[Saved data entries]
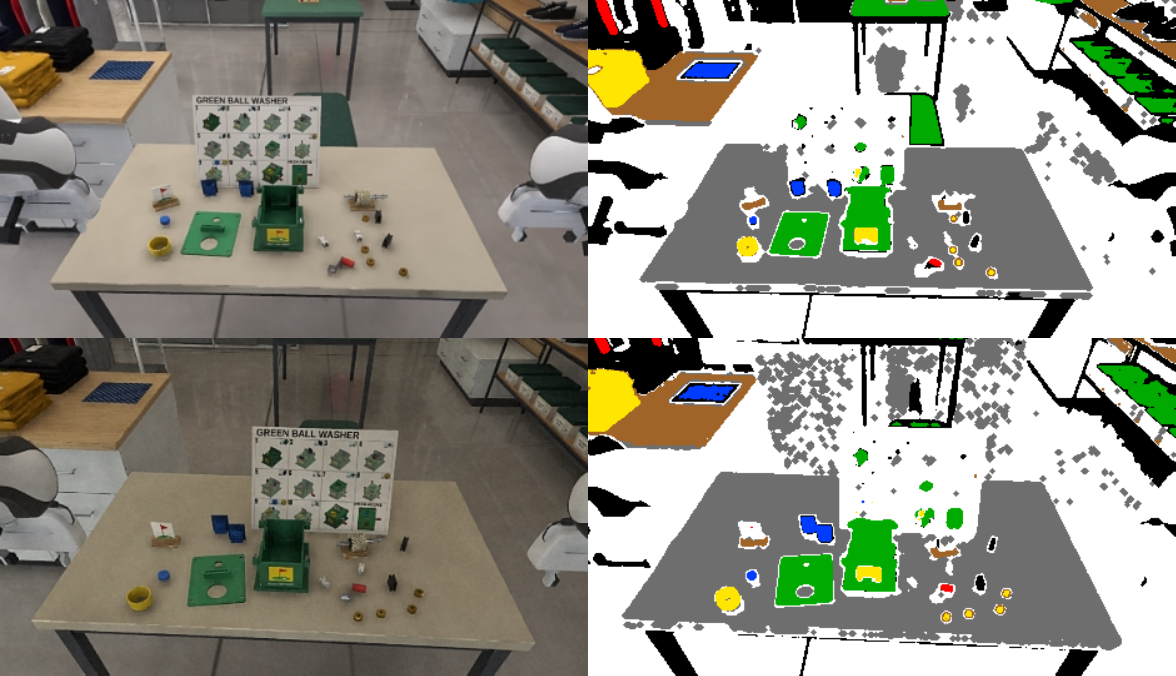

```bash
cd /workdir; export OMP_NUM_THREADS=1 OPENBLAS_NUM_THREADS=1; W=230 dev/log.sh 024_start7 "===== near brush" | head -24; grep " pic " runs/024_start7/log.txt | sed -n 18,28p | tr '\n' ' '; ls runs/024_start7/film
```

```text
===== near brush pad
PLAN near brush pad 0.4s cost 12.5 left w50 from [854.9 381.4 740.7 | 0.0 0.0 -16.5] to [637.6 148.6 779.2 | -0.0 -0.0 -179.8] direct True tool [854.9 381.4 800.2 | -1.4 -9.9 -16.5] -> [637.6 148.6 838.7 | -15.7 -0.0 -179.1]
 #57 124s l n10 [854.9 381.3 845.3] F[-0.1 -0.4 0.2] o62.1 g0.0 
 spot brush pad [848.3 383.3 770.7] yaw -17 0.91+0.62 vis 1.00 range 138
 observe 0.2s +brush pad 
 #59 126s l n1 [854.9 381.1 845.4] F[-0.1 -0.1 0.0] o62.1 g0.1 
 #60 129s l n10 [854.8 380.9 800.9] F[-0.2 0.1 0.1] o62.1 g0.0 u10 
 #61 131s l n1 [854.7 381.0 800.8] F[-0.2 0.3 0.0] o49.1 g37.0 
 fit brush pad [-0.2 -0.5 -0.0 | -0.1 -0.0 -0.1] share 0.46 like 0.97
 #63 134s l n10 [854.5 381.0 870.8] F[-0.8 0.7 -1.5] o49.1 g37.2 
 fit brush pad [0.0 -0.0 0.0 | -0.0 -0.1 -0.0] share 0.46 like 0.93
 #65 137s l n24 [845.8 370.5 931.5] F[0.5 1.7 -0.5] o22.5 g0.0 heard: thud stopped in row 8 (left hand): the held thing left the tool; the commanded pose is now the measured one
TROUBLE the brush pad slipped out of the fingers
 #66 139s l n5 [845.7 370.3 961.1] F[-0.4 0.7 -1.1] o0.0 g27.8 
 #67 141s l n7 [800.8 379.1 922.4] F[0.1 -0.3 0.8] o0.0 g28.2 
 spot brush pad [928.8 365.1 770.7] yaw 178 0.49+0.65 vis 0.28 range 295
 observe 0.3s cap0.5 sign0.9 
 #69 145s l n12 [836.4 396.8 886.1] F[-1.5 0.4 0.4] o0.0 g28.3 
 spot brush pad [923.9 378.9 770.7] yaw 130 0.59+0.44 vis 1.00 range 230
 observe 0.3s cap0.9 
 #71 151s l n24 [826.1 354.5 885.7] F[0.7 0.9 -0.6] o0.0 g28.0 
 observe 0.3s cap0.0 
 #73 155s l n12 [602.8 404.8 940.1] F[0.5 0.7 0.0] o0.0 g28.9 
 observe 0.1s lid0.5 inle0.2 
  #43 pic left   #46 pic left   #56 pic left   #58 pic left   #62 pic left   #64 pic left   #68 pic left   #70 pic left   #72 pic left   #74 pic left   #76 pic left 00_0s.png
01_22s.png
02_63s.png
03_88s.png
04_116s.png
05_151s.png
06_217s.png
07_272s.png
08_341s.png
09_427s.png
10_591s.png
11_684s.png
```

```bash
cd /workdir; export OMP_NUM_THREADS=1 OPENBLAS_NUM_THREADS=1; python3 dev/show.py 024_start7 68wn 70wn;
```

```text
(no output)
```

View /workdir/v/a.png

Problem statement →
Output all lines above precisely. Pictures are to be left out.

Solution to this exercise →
```bash
cd /workdir; export OMP_NUM_THREADS=1 OPENBLAS_NUM_THREADS=1; W=230 dev/log.sh 024_start7 "===== near brush" | head -24; grep " pic " runs/024_start7/log.txt | sed -n 18,28p | tr '\n' ' '; ls runs/024_start7/film
```

```text
===== near brush pad
PLAN near brush pad 0.4s cost 12.5 left w50 from [854.9 381.4 740.7 | 0.0 0.0 -16.5] to [637.6 148.6 779.2 | -0.0 -0.0 -179.8] direct True tool [854.9 381.4 800.2 | -1.4 -9.9 -16.5] -> [637.6 148.6 838.7 | -15.7 -0.0 -179.1]
 #57 124s l n10 [854.9 381.3 845.3] F[-0.1 -0.4 0.2] o62.1 g0.0 
 spot brush pad [848.3 383.3 770.7] yaw -17 0.91+0.62 vis 1.00 range 138
 observe 0.2s +brush pad 
 #59 126s l n1 [854.9 381.1 845.4] F[-0.1 -0.1 0.0] o62.1 g0.1 
 #60 129s l n10 [854.8 380.9 800.9] F[-0.2 0.1 0.1] o62.1 g0.0 u10 
 #61 131s l n1 [854.7 381.0 800.8] F[-0.2 0.3 0.0] o49.1 g37.0 
 fit brush pad [-0.2 -0.5 -0.0 | -0.1 -0.0 -0.1] share 0.46 like 0.97
 #63 134s l n10 [854.5 381.0 870.8] F[-0.8 0.7 -1.5] o49.1 g37.2 
 fit brush pad [0.0 -0.0 0.0 | -0.0 -0.1 -0.0] share 0.46 like 0.93
 #65 137s l n24 [845.8 370.5 931.5] F[0.5 1.7 -0.5] o22.5 g0.0 heard: thud stopped in row 8 (left hand): the held thing left the tool; the commanded pose is now the measured one
TROUBLE the brush pad slipped out of the fingers
 #66 139s l n5 [845.7 370.3 961.1] F[-0.4 0.7 -1.1] o0.0 g27.8 
 #67 141s l n7 [800.8 379.1 922.4] F[0.1 -0.3 0.8] o0.0 g28.2 
 spot brush pad [928.8 365.1 770.7] yaw 178 0.49+0.65 vis 0.28 range 295
 observe 0.3s cap0.5 sign0.9 
 #69 145s l n12 [836.4 396.8 886.1] F[-1.5 0.4 0.4] o0.0 g28.3 
 spot brush pad [923.9 378.9 770.7] yaw 130 0.59+0.44 vis 1.00 range 230
 observe 0.3s cap0.9 
 #71 151s l n24 [826.1 354.5 885.7] F[0.7 0.9 -0.6] o0.0 g28.0 
 observe 0.3s cap0.0 
 #73 155s l n12 [602.8 404.8 940.1] F[0.5 0.7 0.0] o0.0 g28.9 
 observe 0.1s lid0.5 inle0.2 
  #43 pic left   #46 pic left   #56 pic left   #58 pic left   #62 pic left   #64 pic left   #68 pic left   #70 pic left   #72 pic left   #74 pic left   #76 pic left 00_0s.png
01_22s.png
02_63s.png
03_88s.png
04_116s.png
05_151s.png
06_217s.png
07_272s.png
08_341s.png
09_427s.png
10_591s.png
11_684s.png
```

```bash
cd /workdir; export OMP_NUM_THREADS=1 OPENBLAS_NUM_THREADS=1; python3 dev/show.py 024_start7 68wn 70wn;
```

```text
(no output)
```

View /workdir/v/a.png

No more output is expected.